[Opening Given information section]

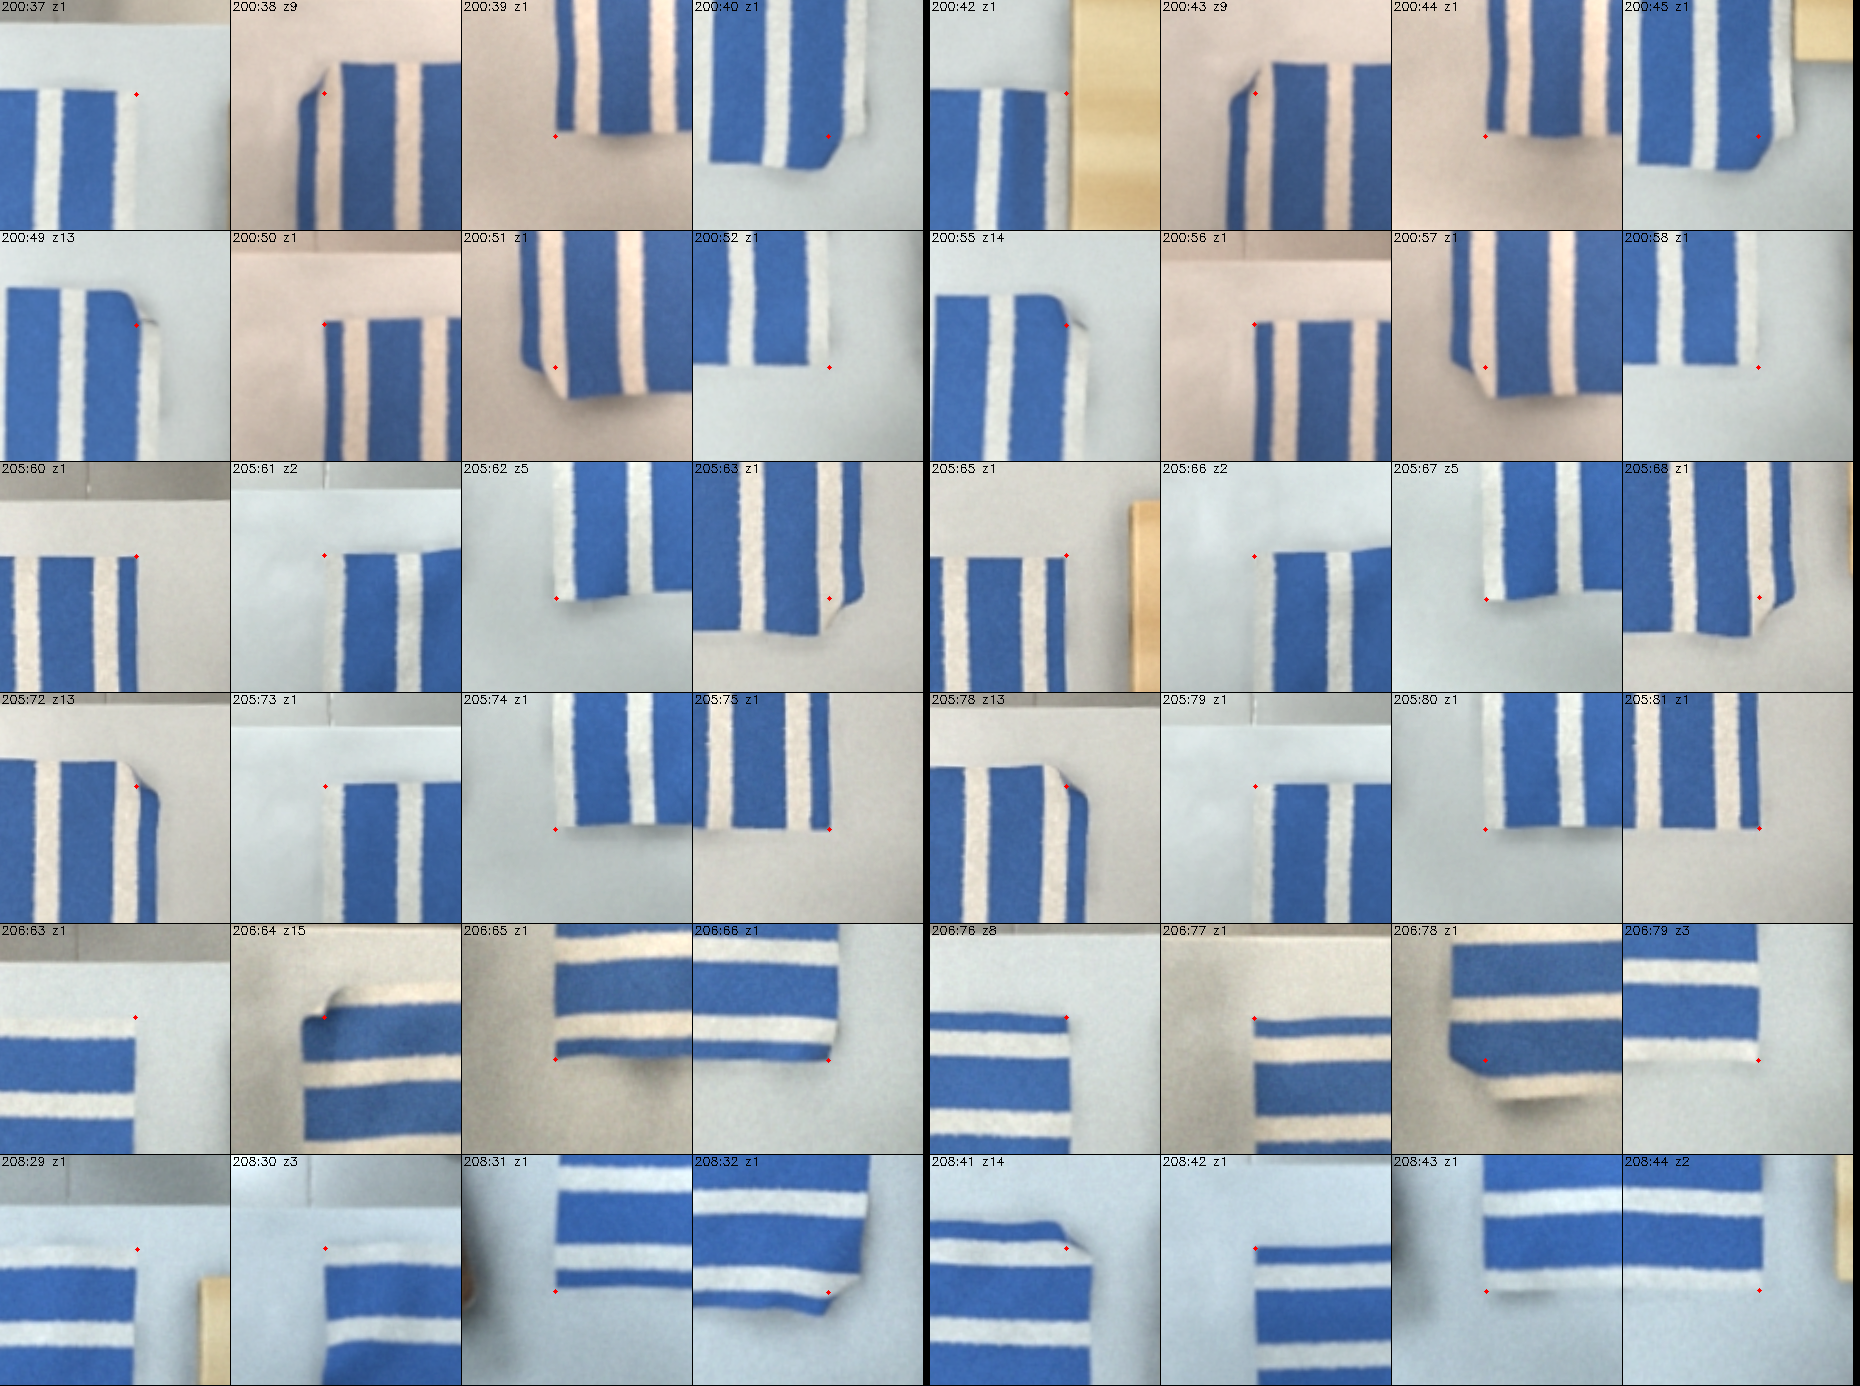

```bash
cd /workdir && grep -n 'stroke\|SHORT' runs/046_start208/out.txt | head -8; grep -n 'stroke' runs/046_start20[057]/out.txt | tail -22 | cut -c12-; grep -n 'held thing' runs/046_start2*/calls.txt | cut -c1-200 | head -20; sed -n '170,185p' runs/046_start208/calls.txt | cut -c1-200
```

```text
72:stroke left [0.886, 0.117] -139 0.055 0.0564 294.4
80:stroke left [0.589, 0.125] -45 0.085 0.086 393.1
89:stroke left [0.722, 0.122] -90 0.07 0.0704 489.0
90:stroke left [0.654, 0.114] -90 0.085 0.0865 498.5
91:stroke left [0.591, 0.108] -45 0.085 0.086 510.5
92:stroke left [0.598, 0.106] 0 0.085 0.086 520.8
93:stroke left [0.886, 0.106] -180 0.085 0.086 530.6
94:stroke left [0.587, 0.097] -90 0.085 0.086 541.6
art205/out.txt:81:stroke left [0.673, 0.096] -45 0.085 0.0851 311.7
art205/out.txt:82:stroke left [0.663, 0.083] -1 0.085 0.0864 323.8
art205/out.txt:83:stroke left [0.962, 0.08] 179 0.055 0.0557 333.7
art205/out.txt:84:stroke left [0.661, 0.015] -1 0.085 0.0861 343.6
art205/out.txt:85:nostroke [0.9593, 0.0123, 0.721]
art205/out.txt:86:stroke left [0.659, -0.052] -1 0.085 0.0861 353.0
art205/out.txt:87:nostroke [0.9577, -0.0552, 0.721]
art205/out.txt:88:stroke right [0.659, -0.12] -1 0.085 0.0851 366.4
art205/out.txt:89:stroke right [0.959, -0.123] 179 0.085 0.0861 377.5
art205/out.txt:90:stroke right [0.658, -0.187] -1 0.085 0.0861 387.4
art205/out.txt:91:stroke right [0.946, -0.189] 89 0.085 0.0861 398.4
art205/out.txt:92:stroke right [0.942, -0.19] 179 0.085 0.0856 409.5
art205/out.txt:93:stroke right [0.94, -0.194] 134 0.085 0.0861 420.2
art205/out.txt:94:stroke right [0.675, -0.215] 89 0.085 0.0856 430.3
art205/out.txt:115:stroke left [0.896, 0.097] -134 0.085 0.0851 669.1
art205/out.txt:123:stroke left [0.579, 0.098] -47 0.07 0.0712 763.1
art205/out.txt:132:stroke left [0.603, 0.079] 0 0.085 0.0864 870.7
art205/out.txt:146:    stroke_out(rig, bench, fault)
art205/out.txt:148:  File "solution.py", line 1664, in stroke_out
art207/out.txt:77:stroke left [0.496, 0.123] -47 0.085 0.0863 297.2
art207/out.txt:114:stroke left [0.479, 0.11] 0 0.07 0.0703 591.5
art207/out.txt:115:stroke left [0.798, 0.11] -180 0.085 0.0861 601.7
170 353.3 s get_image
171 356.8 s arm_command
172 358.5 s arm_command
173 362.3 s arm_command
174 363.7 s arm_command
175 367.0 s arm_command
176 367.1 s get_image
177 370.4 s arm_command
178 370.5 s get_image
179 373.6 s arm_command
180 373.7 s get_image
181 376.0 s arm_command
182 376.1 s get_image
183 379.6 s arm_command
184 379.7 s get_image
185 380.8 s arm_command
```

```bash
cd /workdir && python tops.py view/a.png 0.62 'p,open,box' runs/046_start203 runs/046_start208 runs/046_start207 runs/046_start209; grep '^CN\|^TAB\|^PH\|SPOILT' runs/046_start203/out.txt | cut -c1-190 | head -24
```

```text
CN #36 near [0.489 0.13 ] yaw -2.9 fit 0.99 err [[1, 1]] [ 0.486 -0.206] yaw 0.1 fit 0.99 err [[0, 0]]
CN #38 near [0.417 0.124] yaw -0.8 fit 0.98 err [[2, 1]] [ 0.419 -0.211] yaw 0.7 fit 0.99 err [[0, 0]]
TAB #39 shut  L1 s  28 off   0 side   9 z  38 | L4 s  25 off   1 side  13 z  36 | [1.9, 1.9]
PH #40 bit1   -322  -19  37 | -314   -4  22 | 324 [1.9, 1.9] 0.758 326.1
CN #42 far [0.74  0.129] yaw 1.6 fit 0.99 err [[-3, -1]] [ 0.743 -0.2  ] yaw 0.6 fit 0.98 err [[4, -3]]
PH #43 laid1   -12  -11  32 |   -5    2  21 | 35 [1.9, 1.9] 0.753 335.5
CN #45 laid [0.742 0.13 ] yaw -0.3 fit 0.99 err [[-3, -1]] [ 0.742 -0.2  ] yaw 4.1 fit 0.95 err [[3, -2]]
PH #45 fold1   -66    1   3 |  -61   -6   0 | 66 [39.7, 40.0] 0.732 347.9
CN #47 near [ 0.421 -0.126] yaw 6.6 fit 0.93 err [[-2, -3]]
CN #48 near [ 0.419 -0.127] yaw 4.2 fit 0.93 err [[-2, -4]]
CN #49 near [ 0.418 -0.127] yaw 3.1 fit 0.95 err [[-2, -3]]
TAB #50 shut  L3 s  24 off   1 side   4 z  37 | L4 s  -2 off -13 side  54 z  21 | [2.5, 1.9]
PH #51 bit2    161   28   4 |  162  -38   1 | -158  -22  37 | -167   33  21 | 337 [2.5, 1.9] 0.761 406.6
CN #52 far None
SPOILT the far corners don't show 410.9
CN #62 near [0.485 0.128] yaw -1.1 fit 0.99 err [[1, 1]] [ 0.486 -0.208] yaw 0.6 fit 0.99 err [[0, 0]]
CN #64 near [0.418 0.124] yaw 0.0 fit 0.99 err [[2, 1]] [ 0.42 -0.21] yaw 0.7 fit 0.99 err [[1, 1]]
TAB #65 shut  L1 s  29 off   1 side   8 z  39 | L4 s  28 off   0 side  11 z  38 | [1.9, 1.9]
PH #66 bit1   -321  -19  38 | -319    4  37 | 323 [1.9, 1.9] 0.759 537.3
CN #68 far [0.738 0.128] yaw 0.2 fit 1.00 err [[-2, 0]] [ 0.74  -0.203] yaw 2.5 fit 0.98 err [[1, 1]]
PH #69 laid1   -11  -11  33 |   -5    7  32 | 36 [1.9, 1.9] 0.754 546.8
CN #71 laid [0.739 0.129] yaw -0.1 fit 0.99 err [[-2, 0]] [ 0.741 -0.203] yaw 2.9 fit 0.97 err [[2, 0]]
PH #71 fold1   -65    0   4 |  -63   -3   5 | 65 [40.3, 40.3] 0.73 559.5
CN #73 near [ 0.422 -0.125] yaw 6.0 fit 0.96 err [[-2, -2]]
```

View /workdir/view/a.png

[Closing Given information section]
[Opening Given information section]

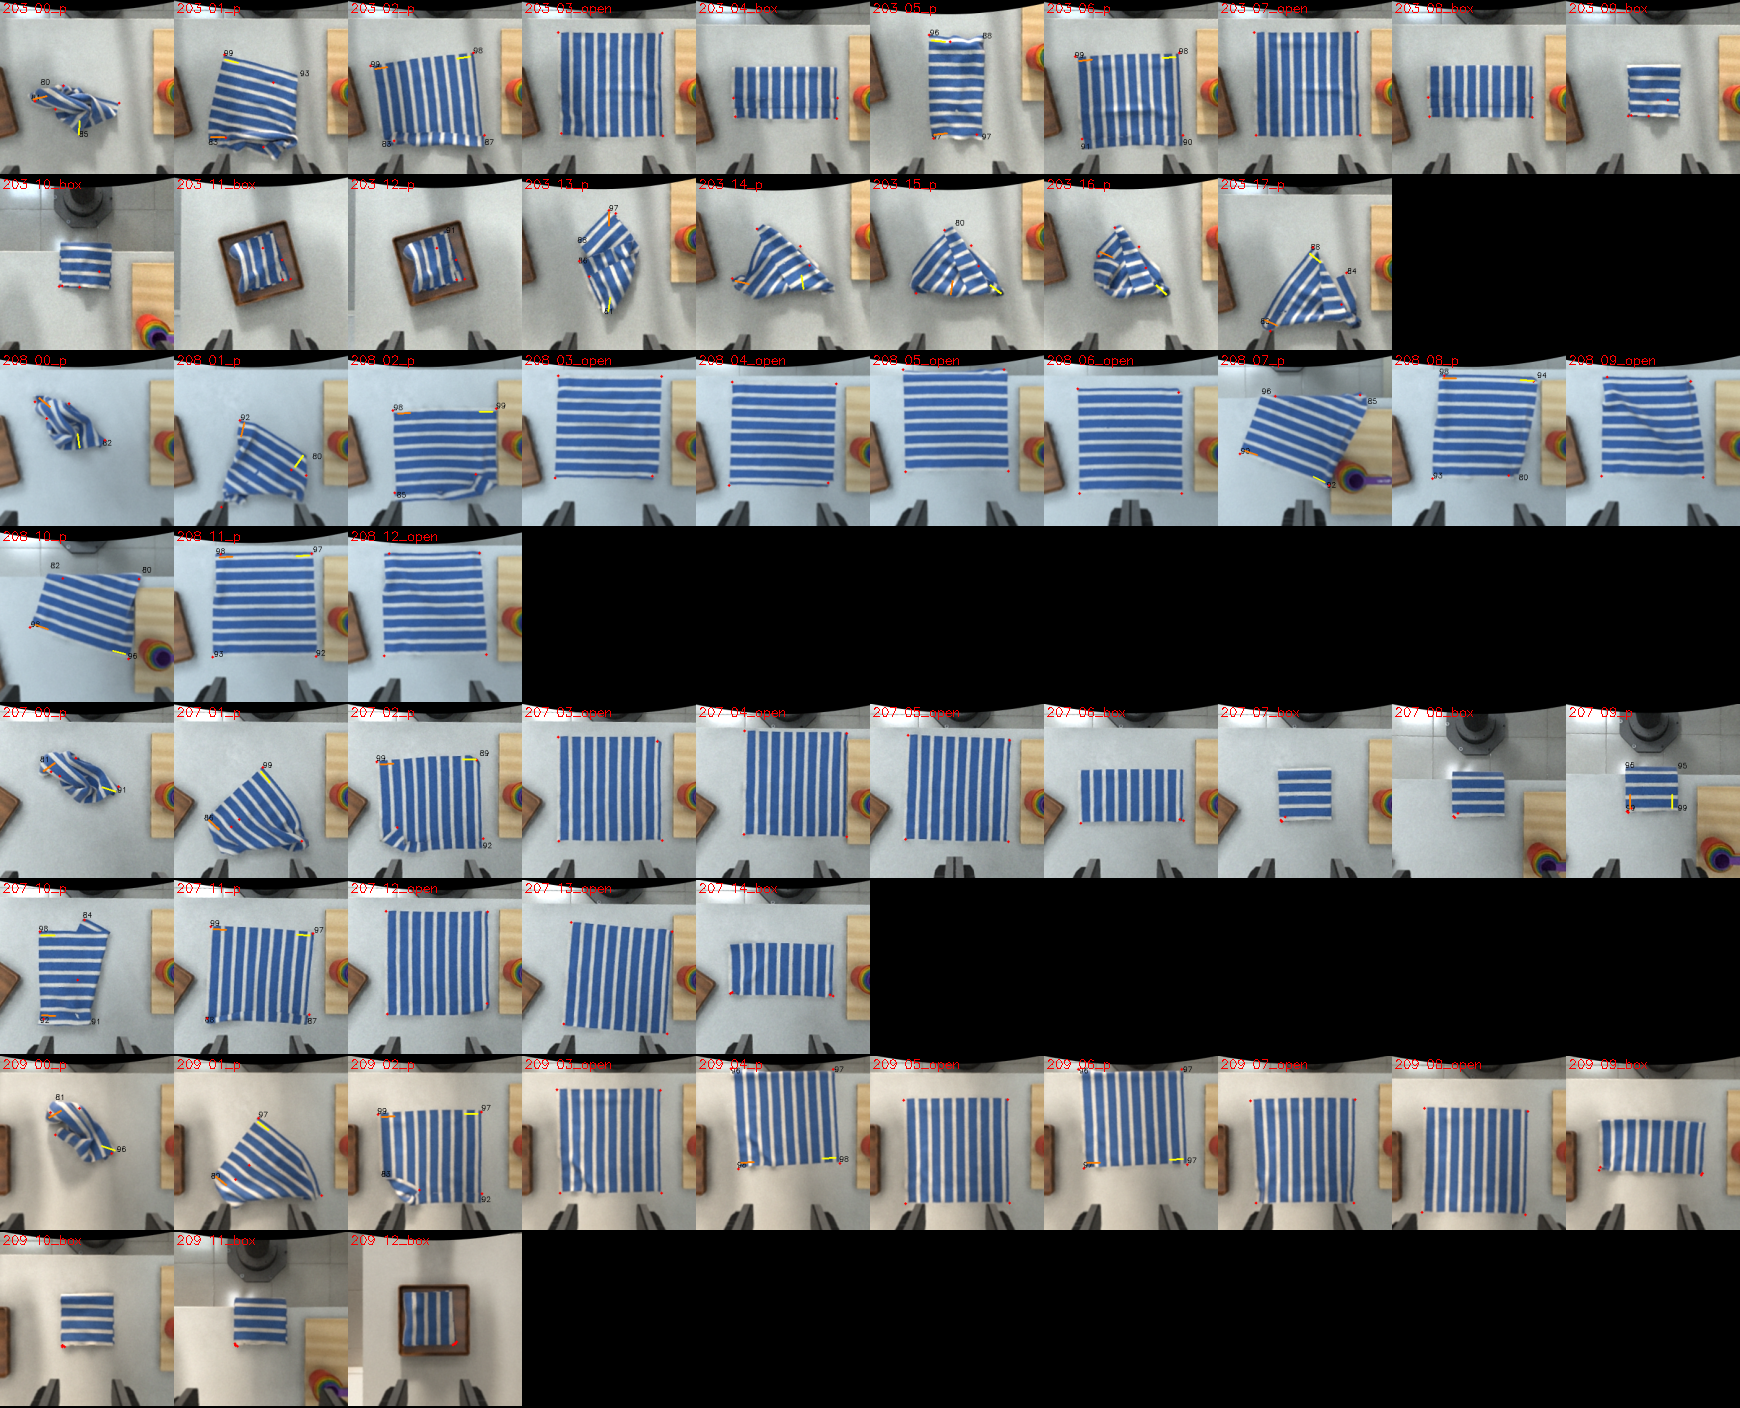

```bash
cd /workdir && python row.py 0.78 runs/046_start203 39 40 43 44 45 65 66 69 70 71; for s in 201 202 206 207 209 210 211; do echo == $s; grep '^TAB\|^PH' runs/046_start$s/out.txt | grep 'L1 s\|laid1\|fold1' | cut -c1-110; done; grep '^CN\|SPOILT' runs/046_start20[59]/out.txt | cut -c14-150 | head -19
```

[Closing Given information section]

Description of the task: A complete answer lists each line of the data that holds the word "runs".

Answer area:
cd /workdir && grep -n 'stroke\|SHORT' runs/046_start208/out.txt | head -8; grep -n 'stroke' runs/046_start20[057]/out.txt | tail -22 | cut -c12-; grep -n 'held thing' runs/046_start2*/calls.txt | cut -c1-200 | head -20; sed -n '170,185p' runs/046_start208/calls.txt | cut -c1-200
cd /workdir && python tops.py view/a.png 0.62 'p,open,box' runs/046_start203 runs/046_start208 runs/046_start207 runs/046_start209; grep '^CN\|^TAB\|^PH\|SPOILT' runs/046_start203/out.txt | cut -c1-190 | head -24
cd /workdir && python row.py 0.78 runs/046_start203 39 40 43 44 45 65 66 69 70 71; for s in 201 202 206 207 209 210 211; do echo == $s; grep '^TAB\|^PH' runs/046_start$s/out.txt | grep 'L1 s\|laid1\|fold1' | cut -c1-110; done; grep '^CN\|SPOILT' runs/046_start20[59]/out.txt | cut -c14-150 | head -19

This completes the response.